В борьбе за право поехать в Ленинград победил сильнейший – я! До последнего момента со мной ноздря в ноздрю шел Виноград, он тоже добыл три экспоната: походный котелок, пилотку с облупленной звездой и гвардейский значок, но воспоминания ему удалось вырвать только у двух ветеранов, третий отказался наотрез, а схитрить, как я, Колька, видно, не догадался…
В Волхов на поезде отправилась целая делегация: оказывается, не только мы носим имя Александра Лукьянова. От нашей школы поехали Славик и я. Путешествовали плацкартом, устроив еловый венок с красными лентами на полке для багажа. Запах хвои немного перебивал потную духоту пассажирского многолюдья. Проводник разносил чай, умело зажав в каждой руке по четыре подстаканника. За окнами проносились леса, поля, деревушки, кирпичные церкви без куполов, на некоторых было написано «Клуб» или «Склад». За сто первым километром, как обычно, не обнаружилось никаких следов высланных нарушителей правопорядка. Настала ночь, и только редкий беглый свет за стеклом подтверждал, что заоконная тьма обитаема. Лежа под потолком, я подобрал словосочетание, точно укладывающееся в ритм стучащих колес: «Мы едем в Волхов, мы едем в Волхов, мы едем в Волхов…» – и уснул.
…На кладбище играл военный оркестр, медная музыка отзывалась в сердце печалью и непонятной надеждой. Мать героя Лукьянова, шустрая старушка в темном платочке, долго и тщательно расправляла ленты на венках так, чтобы были видны все надписи, раскладывала по ранжиру цветы и благодарила нас за то, что приехали «к сыночку», мол, «очень душевно благодарны». Потом мы осмотрели плотину Волховской ГЭС. Впечатляет! Раньше из подобных сооружений я видел только запруду на реке Рожайке, недалеко от нашего пионерского лагеря. Но Славик лишь усмехнулся: мол, тоже мне – Ниагара для бедных.

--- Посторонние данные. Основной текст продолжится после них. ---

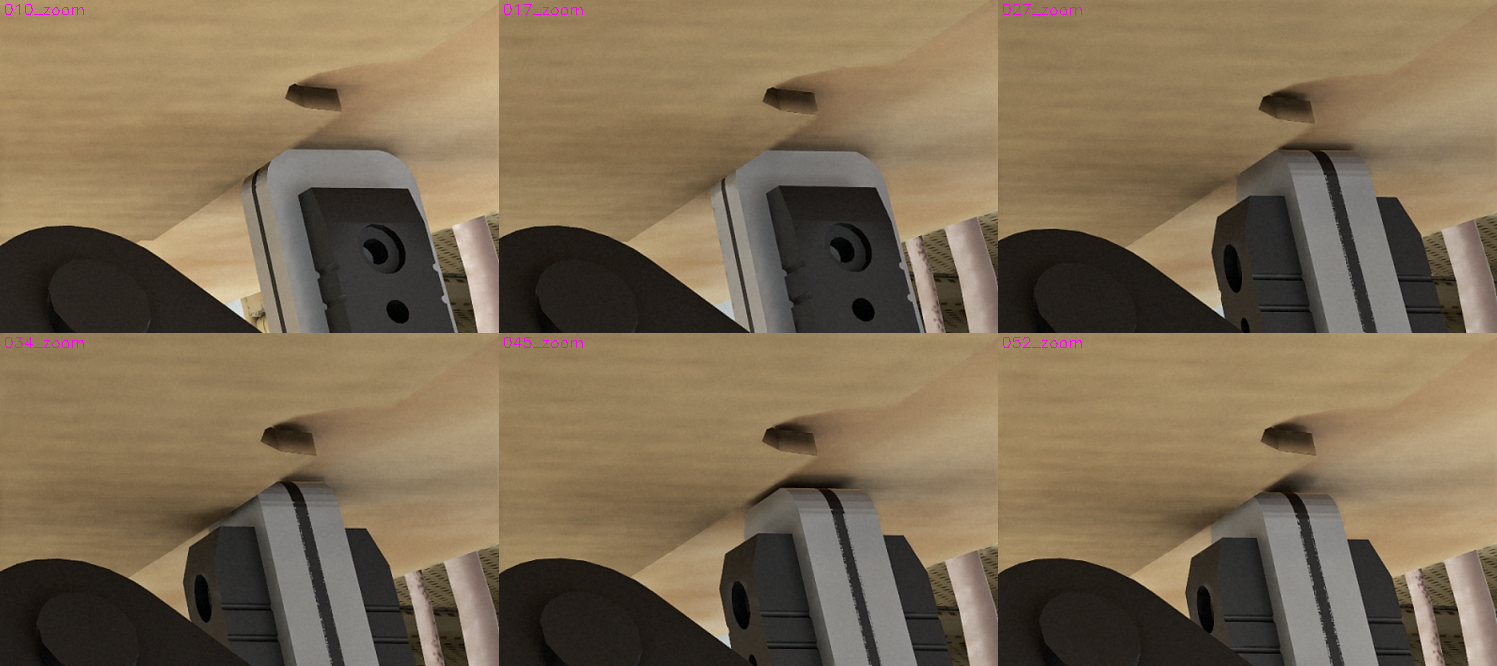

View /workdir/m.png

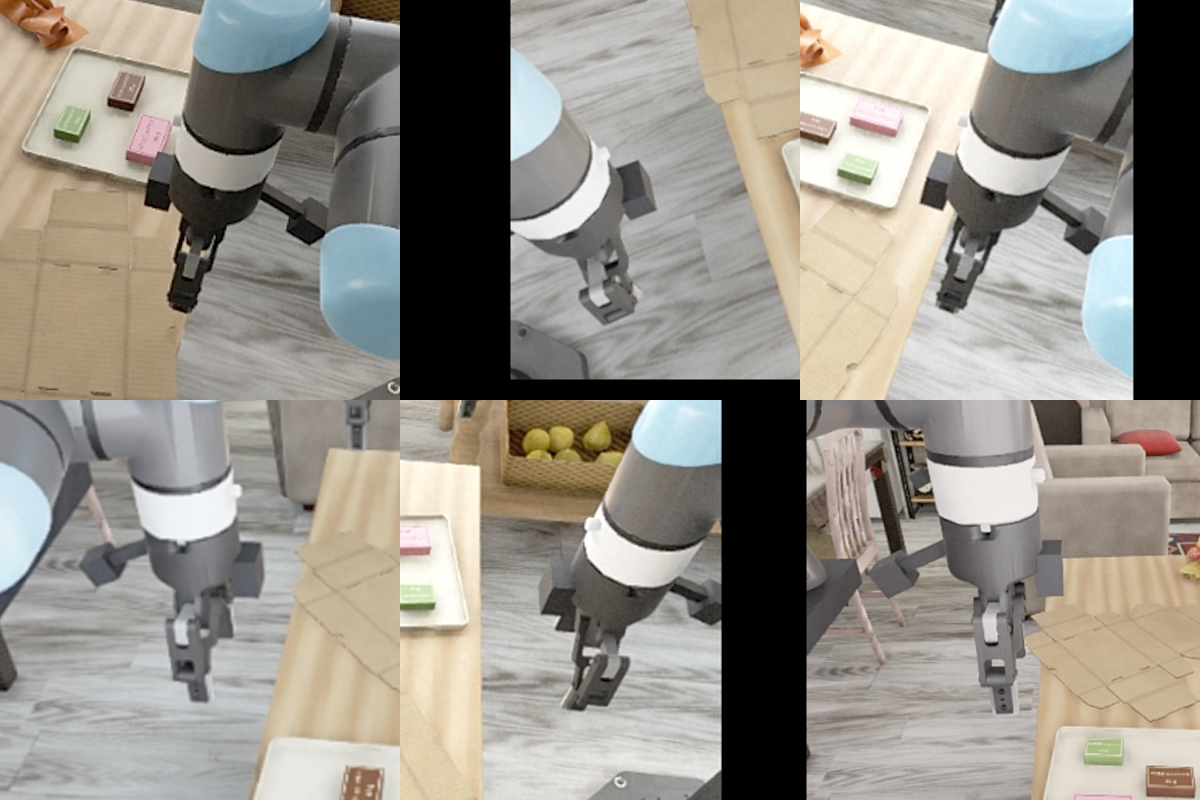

Потом нас на автобусе отвезли в Ленинград, мы долго гуляли по вечернему городу, наконец настала сумеречная серая ночь, и я увидел, как разводят мосты, после чего на другую сторону Невы не попадешь ни за какие деньги. Особенно меня впечатлили милицейские будки и фонарные столбы, вознесенные высоко вверх и накренившиеся параллельно земле.
Когда мы возвращались по набережной в интернат, где нам выделили койки, Славик вдруг остановился как вкопанный, сначала сдерживался, а потом заплакал навзрыд: оказалось, на этом самом месте умерла в 1942-м от голода его мать, несла домой воду из проруби и окоченела. Его долго успокаивали, даже налили в медицинских целях, когда мы добрались до места ночлега, стакан водки, он взял с меня честное пионерское, что я не выдам его, и залпом выпил. Я, конечно, не проронил ни слова, но в сентябре к нам пришел новый вожатый Витя Головачев, раньше он был нашим соседом по общежитию, а потом им дали отдельную квартиру. Ирина Анатольевна потом как-то рассказала, что Булыгин уволился не по своему желанию. Выяснилось, по воскресеньям он гулял в Сокольниках, нацепив на себя медали, которые фронтовики подарили нашему музею. Кому-то показалось странным, что у молодого человека вся грудь в боевых наградах, и позвали милиционера… Когда строгий Ипатов, тогдашний директор, допытывался у Булыгина, с какой стати ему пришла в голову такая блажь, Славик ответил, что хотел быть похожим на своего старшего брата, погибшего на Невском пятачке. Наказывать вожатого не стали, ведь награды в понедельник утром снова лежали под музейным стеклом, но, обсудив дело на педсовете, решили: человеку с такими странностями рядом с детьми делать нечего. Про то, что из экспозиции исчезли керенки, я никому говорить не стал…
В Москву мы вернулись на Ту-104. Я прежде никогда не летал и понял: это совсем не страшно – облака внизу кажутся ватой, а в нее упасть – мягкота! Вдобавок надушенная стюардесса ходила вдоль кресел с подносом мятных леденцов, они так и называются – «Взлетные». Можно было взять хоть целую горсть, но я ограничился тремя конфетами.
– Сволочь! – повторил Сталин, глядя вслед исчезнувшей хвостатой тени.